Lone survivor of seven sets of twins born to his mother, he started life as a legend among the Yoruba in Nigeria, who have one of the highest rates of twin births and infant deaths in the world. According to family lore, he was the spirit that kept trying to be born and kept being turned back, the child “born to die.” Bamidele to his father, Olaniyi to his grandmother, Prince Twins Seven-Seven renamed himself in adulthood to commemorate newly found royal lineage and the circumstances of his birth, which colored his life and shaped his art. Deeply conscious of these aspects of his nature, he has conveyed in art his personal understanding of a world teeming with spirits and populated with myths.

A young man in his early 20s, he went on the road as a dancer and musician. “I was born with music.” He found himself in the town of Oshogbo, in the heart of southwestern Nigeria’s Yoruba-speaking people. “I was…doing entertainment for traders to boost their sales. They would hire me and I would dance to attract people.” Oshogbo was home to a namesake artists group, progenitor of modernism. German scholars Ulli and Georgina Beier promoted literature and the arts there and conducted workshops for young talent outside the academic art scene. Twins was invited to stay and soon showed artistic promise with imaginative works free of form, perspective, proportion, or convention. “I don’t want to do what everybody does.” From the start, his works were instead vibrant and rich in linear and color motifs and were informed by the surrounding culture, one of the oldest, largest, and most influential in Africa, with a long tradition of sculpture, wood and metal carving, textiles, and beadwork.

The Yoruba acknowledge a supreme deity, Olorun, and view the universe as two halves of a closed calabash. One filled with living beings―animals, people, and plants; the other with spirits, deities, and ancestors connected with natural forces―thunder, rain, disease. When the sky god sent his son to earth, the son became the first ruler of the Yoruba kingdom. As his direct descendants, the first kings and their offspring became divine kings. In this world of complicated and constant interaction, living beings draw on surrounding forces to realize their personal destiny. Their descendent artist does no less. Steeped in these traditions, he brings through his art their authenticity and purity to the world.

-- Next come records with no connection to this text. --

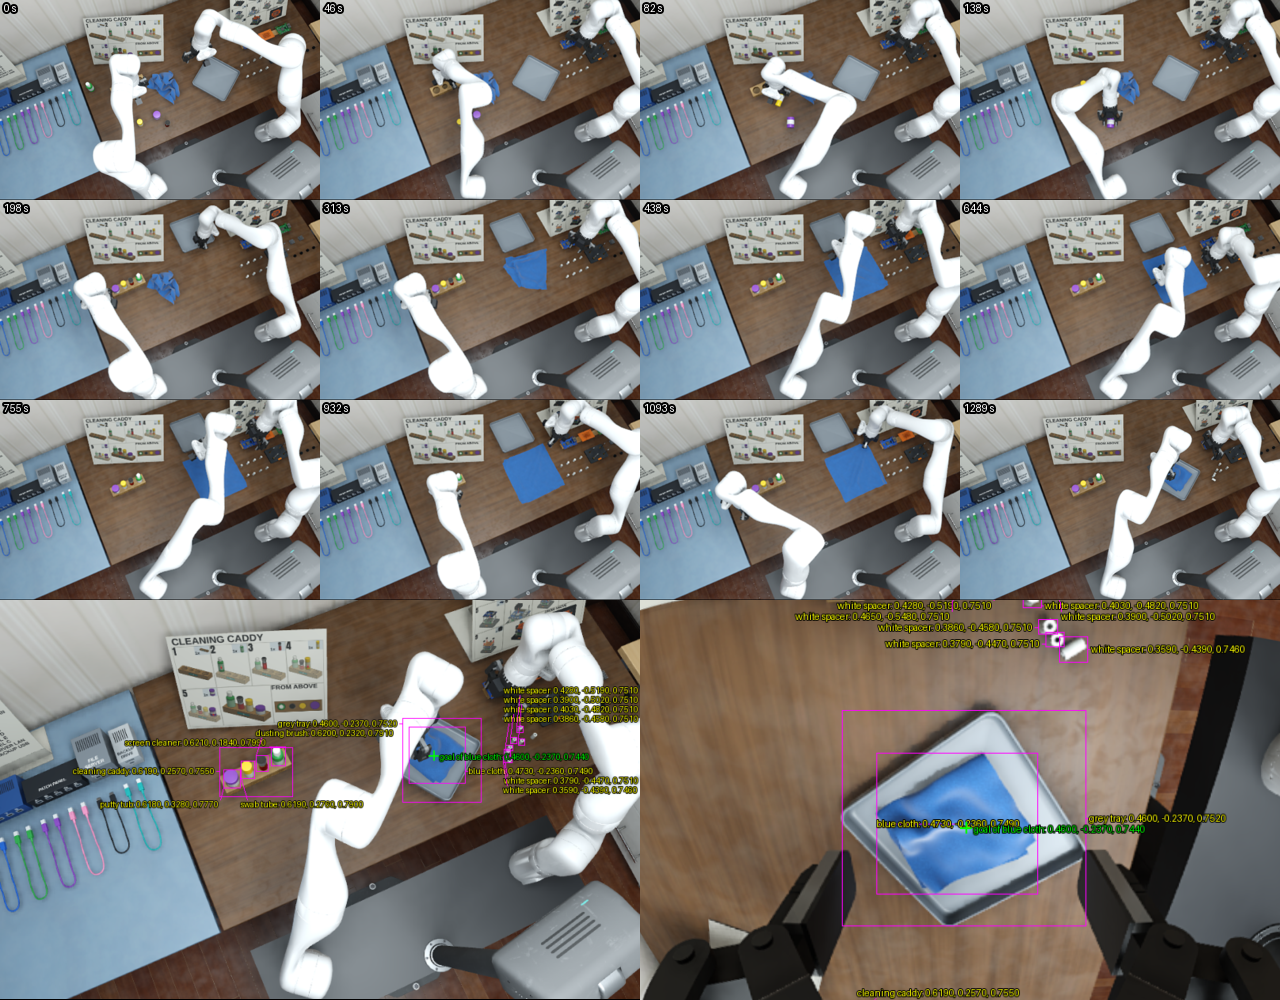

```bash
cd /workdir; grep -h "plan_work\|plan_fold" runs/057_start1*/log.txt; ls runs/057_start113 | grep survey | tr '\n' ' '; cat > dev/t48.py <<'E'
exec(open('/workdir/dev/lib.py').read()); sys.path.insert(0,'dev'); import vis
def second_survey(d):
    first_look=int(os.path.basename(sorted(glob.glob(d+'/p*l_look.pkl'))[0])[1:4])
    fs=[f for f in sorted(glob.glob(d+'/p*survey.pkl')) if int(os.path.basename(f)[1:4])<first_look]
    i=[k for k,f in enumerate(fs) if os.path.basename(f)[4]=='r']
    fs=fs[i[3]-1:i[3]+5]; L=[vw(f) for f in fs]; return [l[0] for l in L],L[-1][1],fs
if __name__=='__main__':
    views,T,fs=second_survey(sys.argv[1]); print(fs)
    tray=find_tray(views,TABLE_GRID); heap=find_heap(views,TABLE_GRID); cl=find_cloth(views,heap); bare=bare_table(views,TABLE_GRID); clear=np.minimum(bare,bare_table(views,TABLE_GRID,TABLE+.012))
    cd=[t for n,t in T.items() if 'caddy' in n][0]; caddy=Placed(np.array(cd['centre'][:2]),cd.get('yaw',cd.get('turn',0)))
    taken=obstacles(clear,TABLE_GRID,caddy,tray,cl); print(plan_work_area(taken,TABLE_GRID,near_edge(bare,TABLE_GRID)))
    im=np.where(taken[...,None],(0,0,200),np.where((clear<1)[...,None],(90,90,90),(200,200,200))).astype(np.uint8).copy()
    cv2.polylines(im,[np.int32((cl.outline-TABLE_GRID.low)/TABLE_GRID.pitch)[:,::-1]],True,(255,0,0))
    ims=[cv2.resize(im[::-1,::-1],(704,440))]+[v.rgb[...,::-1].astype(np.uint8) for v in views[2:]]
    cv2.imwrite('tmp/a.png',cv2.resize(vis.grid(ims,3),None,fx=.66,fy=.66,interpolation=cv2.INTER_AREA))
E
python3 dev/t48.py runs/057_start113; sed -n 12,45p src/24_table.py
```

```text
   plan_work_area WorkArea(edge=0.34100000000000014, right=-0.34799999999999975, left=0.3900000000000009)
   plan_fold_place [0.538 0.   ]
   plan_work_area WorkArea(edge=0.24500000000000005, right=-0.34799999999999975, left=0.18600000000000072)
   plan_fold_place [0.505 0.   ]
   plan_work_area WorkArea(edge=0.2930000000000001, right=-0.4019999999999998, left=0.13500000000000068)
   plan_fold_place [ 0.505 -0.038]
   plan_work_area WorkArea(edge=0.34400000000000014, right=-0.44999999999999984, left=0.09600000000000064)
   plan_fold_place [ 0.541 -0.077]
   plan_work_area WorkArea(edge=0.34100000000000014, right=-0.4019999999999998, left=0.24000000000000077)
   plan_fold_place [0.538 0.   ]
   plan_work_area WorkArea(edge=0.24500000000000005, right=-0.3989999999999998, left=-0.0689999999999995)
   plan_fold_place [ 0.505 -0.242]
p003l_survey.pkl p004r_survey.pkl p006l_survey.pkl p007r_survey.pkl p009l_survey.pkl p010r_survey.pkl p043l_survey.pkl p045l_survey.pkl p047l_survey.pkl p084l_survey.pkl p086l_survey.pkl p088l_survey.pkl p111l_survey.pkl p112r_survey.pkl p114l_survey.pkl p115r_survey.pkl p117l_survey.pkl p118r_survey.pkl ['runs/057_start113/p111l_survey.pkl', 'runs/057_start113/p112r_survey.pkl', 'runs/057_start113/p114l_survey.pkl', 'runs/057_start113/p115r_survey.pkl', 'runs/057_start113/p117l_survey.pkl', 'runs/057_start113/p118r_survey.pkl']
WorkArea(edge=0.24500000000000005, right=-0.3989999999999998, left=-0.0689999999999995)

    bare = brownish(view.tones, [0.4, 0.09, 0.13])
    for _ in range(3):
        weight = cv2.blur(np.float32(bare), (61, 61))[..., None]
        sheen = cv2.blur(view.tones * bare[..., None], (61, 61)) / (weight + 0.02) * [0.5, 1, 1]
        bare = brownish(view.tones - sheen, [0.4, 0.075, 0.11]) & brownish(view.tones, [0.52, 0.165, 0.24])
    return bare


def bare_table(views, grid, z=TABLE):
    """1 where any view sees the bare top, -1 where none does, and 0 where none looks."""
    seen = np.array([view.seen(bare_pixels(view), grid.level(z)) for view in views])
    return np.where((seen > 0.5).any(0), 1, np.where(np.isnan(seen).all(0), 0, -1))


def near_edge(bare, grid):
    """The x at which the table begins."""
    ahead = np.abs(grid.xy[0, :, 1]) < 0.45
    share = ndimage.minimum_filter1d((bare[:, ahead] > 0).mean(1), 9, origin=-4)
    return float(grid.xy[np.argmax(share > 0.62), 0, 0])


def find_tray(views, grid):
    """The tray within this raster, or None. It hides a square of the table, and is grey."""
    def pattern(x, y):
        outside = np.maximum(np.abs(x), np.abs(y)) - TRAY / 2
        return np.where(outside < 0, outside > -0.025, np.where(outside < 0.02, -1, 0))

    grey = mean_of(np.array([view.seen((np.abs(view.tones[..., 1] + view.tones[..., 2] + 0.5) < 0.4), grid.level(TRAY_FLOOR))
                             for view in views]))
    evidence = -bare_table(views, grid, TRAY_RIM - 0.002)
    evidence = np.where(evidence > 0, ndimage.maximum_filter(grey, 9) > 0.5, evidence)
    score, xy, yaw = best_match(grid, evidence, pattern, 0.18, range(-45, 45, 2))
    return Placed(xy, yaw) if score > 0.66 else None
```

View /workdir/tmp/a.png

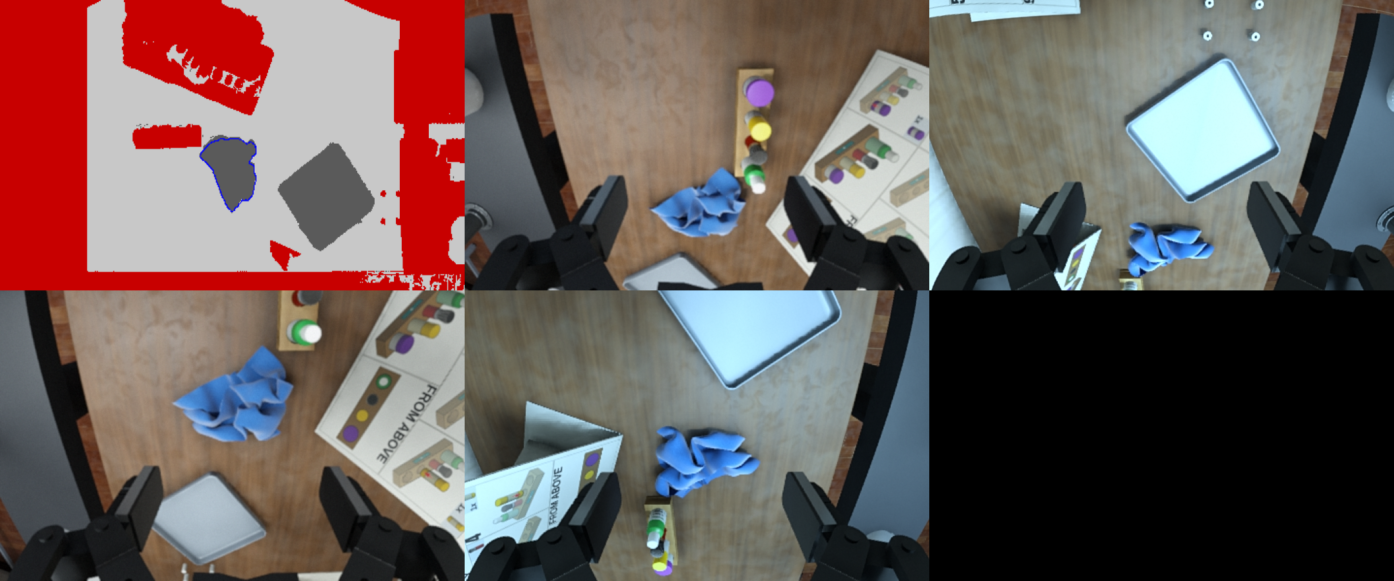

“In order to make people look, you have to make it extraordinary.” Twin’s interpretation of this tightly woven cultural fabric had immediate and wide popular appeal. His works, usually intense personal variations of Yoruba myth often interspersed with his own life story, were well received at home and abroad and inspired many followers and imitators. He exhibited in France, Finland, and Japan. But he also experienced the downside of fame, along with financial and other difficulties. He fled Nigeria and traveled to the United States, where he settled for a while in Philadelphia. His work, again recognized and appreciated, is now found in museums around the world.

“I was doing it because that was what came from my mind,” the artist said referring to his subject matter, the unseen. His approach was syndetic, circuitous, and surprising. He started working on one end of the canvas and continued until every bit of the surface was covered, leaving the impression that more could always be added. He reveled in complexity and used it to engage the viewer. “I want to make a picture where the more you look, the more you see.” Still and always a musician, he found a rhythm and danced to it, creating dynamic and repetitive patterns in a seemingly endless continuous design. “It is helpful to have something else to do after you’ve made a mistake,” he advised. “You come back, and the mistake is fixed. Your subconscious will solve it.” Continuous engagement opens up the world.

The title The Lazy Hunters, and the Poisonous Wrestlers, Lizard Ghost and the Cobra of the painting on this month’s cover suggests a scene from some Yoruba tale but offers no further explanation. Like the plot in a folk opera with spoken parts along with music and dance, such as some that the artist himself may have participated in, it involves the common people, hunters, bumping into the extrahuman in the “bush of ghosts.” They are clearly at a disadvantage as they huddle in the corner under the serpent in the ferocious lizard claws of his imagination, affirming that African myths with animals are often about the strengths or foibles of people.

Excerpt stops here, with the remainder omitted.